FDA認証とは?対象となる商品や取得方法など解説

FDA認証とは?対象となる商品や取得方法など解説

越境ECなどで化粧品や食品などの輸出入を検討しているなかで、「FDA認証」の取得に関して知りたい方もいるのではないでしょうか?

当記事では、「FDA認証」とは何なのか、その対象となる品目や取得対象などを解説します。FDA認証の対象となる商品別の取得方法も解説するので、ぜひ参考にしてください。

FDA認証とは米国による輸出入商品に対する安全性の保障

そもそもFDAFood and Drug Administration)とは、アメリカ食品医薬品局のことで、食品や医薬品、化粧品などの安全性を保証する役割を持つ機関です。FDA認証を取得することで、日米両国における薬機法や食品衛生法に違反しておらず、適正な商品であることの証明となります。

FDA認証は対象となる品目が設けられており、日本の企業や個人が米国内で対象品目を販売したり、日本から米国に輸出したりする際に必要です。なお、アメリカ以外の国への輸出入においてはFDA認証の取得は必須ではありません。


FDA認証の対象品目

FDA認証の対象品目は「人または動物の疫病もしくはその他の状態の診断の使用を意図するもの」です。具体的には、食料・飲料・化粧品・医薬品・医療機器・放射線放出装置などが該当します。

FDA認証の対象品目】

対象品目

FDA認証の対象品目に含まれる具体的な商品例

食料・飲料

・飲料(アルコール飲料を含む)
・果物、野菜、魚、海鮮食品、卵、乳製品
・未加工農産品(食品または食品成分として使用)
・飼料、ペットフード
・食品添加物、飼料添加物
・栄養補助食品及び食品成分、乳幼児用調整乳
・パン、スナック菓子、砂糖菓子
・食用動物(生体)
・缶詰
・タバコ

化粧品

・化粧品、乳液、洗顔料などのスキンケア化粧品
・口紅、ファンデーション、コンシーラーなどのメイクアップ用品
・ボディークリーム、日焼け止めなどのボディーケア用品
・シャンプー、リンス、トリートメントなどのヘアケア用品
・入浴剤や歯磨き粉などのヘルスケア用品
・香水など

医薬品

・処方箋および市販薬
・ワクチン、血液製剤
・遺伝子治療製品
・薬用シャンプー、薬用トリートメント、育毛剤など

医療機器

・体温計、絆創膏や包帯、メス、ピンセットなど
・妊娠検査キット、電動車椅子、麻酔装置、輸血ポンプ、心臓モニターなど
・ペースメーカーや人工心臓用バルブ、心肺装置など
CTMRIなど

放射線放出装置

・レーザープリンタ、超音波洗浄機、電子レンジなど
X線装置など

なお、これらの対象品目は、FDA認証を取得する際に分類を明確にする必要性が生じます。米国への輸出入を検討する商品が「FDA認証に該当する品目かどうか」をよく確認しておくようにしましょう。

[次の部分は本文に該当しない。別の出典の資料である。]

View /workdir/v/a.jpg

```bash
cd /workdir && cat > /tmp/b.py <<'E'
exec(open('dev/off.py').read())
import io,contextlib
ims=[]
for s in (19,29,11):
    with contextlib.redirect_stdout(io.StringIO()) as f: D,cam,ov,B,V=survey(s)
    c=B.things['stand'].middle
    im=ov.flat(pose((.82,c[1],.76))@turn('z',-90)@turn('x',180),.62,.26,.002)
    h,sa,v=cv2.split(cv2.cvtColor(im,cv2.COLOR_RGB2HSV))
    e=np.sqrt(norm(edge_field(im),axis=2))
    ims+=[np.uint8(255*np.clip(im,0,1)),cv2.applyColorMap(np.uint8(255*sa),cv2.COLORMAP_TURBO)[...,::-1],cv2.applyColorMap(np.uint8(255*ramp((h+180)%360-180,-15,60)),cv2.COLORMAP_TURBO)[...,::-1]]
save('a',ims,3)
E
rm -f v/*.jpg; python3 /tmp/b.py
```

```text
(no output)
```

FDA認証を取得せずに対象品目を販売すると罰則を受ける場合がある

FDA認証を取得せずに対象商品を米国に輸出しようとした場合、税関で延滞や輸入拒否を受ける場合があります。さらに、FDA認証を取得せずに米国で対象商品を輸出、販売した場合には罰則を受ける場合があります。

FDA認証を受けずに対象商品を販売した場合のリスク】

課せられる
罰則の例

罰則の対象となる例

警告書の送付

FDAのルールに違反する場合や、製造施設に法的な問題点や改善すべき点がある場合など

商品の差し押さえ

ラベル表示が事実と異なる場合など

活動禁止命令

継続的にFDAのルールに違反し、改善の兆しが見られない場合など

刑事告訴

米国の法律に反する場合、傷害事故などを伴う違反が発生した場合など

たとえば、FDAから製造施設の米国代理人に対して法的な問題点や改善点が記載された「警告書」が送付される場合があります。また、商品のラベルが異なる場合や継続的なルール違反などがあった場合には、FDAによって「商品の差し押さえ」を受けたり、「活動禁止」を命じられたりすることもあります。

なお、傷害事故を伴うような米国食品医薬品化粧品法の違反に対しては裁判によって「1,100万円~5,500万円程度の民事罰金」「懲役を伴う刑罰」いずれか、もしくは両方が課せられる可能性もあります。該当する品目を扱う場合には認証の取得を慎重に行うようにしましょう。

FDA認証の取得方法は扱う商品の分野によって異なる

FDA認証が必要な商品を取り扱う場合には、さまざまな手続きが必要となりますが、具体的な取得方法は扱う品目の分野によって異なる部分があります。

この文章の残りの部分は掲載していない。